If even these exalted connections should prove insufficient to get him through the locked doors that led to a remote abbey’s library, Poggio also possessed considerable personal charm. He was a marvelous raconteur, a sly gossip, and an indefatigable teller of jokes, many of them off-color. He could not, to be sure, converse with the German monks in their native language. Though he had lived for more than three years in a German-speaking city, by his own account he had learned no German. For so gifted a linguist, this ignorance seems to have been willed: German was the language of the barbarians, and Poggio evidently had no interest in acquiring it. In Constance he probably cocooned himself almost entirely in a Latin- and Italian-speaking social world.

But if a failure to speak German must have been vexing on the road, at inns or other way stations, it would not have posed a serious problem once Poggio had arrived at his destination. The abbot, the librarian, and many other members of the monastic community would have spoken Latin. They would not in all likelihood have possessed the elegant classical Latin that Poggio had painstakingly mastered but rather, to judge from the many vigorous contemporary literary works
that
survive, a vital, fluent, highly flexible Latin that could swoop effortlessly from the subtlest of scholastic distinctions to the earthiest of obscenities. If Poggio sensed that he could impress his hosts with moral seriousness, he could have discoursed eloquently about the miseries of the human condition; if he thought he could win them over by making them laugh, he could have launched into one of his tales of foolish rustics, compliant housewives, and sexually rapacious priests.

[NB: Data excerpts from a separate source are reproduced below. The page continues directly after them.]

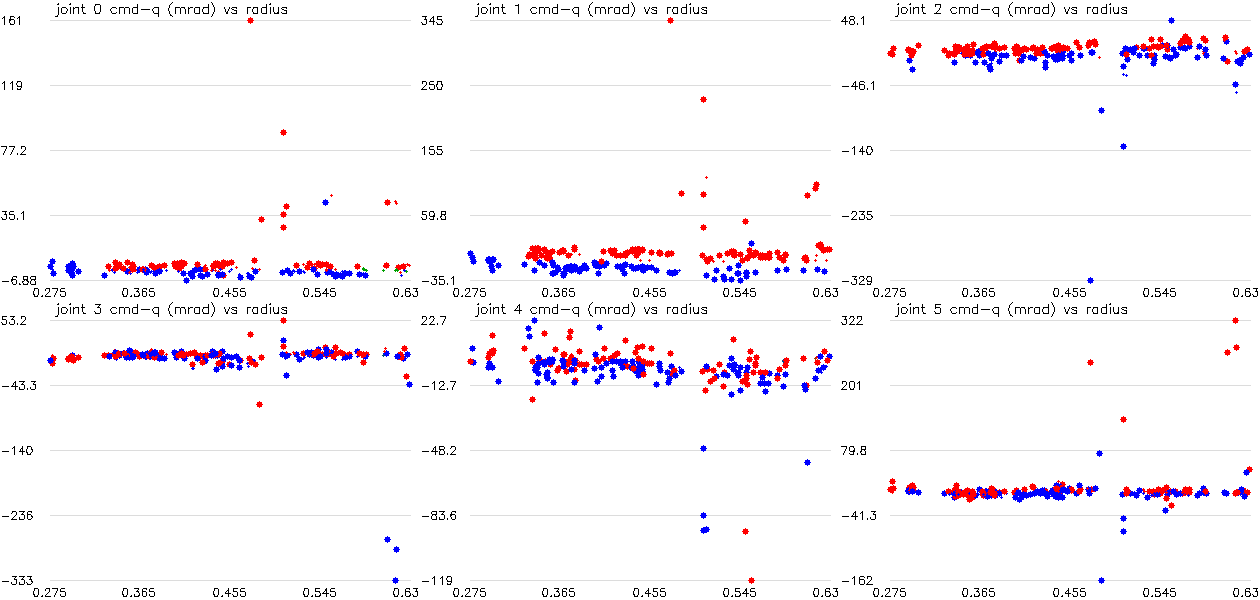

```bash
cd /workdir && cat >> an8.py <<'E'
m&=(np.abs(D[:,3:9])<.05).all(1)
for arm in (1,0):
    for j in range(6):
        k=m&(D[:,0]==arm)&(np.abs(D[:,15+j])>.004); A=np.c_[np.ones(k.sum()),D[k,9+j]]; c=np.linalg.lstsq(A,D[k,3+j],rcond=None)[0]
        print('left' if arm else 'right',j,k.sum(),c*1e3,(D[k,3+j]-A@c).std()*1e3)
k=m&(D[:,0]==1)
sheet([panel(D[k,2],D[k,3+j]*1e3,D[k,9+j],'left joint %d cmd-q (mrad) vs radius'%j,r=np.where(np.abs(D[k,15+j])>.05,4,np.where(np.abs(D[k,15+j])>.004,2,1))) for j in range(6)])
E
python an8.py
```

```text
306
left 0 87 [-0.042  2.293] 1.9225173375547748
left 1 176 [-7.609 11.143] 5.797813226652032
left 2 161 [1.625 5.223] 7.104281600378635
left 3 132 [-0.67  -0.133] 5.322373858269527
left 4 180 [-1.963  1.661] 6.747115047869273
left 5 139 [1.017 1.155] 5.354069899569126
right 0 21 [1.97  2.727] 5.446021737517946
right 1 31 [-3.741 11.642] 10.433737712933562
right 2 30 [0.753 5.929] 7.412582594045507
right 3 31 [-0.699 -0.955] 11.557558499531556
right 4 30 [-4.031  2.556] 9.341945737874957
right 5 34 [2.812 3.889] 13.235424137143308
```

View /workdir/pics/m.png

Poggio possessed one further gift that set him apart from virtually all the other book-hunting humanists. He was a superbly well-trained scribe, with exceptionally fine handwriting, great powers of concentration, and a high degree of accuracy. It is difficult for us, at this distance, to take in the significance of such qualities: our technologies for producing transcriptions, facsimiles, and copies have almost entirely erased what was once an important personal achievement. That importance began to decline, though not at all precipitously, even in Poggio’s own lifetime, for by the 1430s a German entrepreneur, Johann Gutenberg, began experimenting with a new invention, movable type, which would revolutionize the reproduction and transmission of texts. By the century’s end printers, especially the great Aldus in Venice, would print Latin texts in a typeface whose clarity and elegance remain unrivalled after five centuries. That typeface was based on the beautiful handwriting
13
of Poggio and his humanist friends. What Poggio did by hand to produce a single copy would soon be done mechanically to produce hundreds.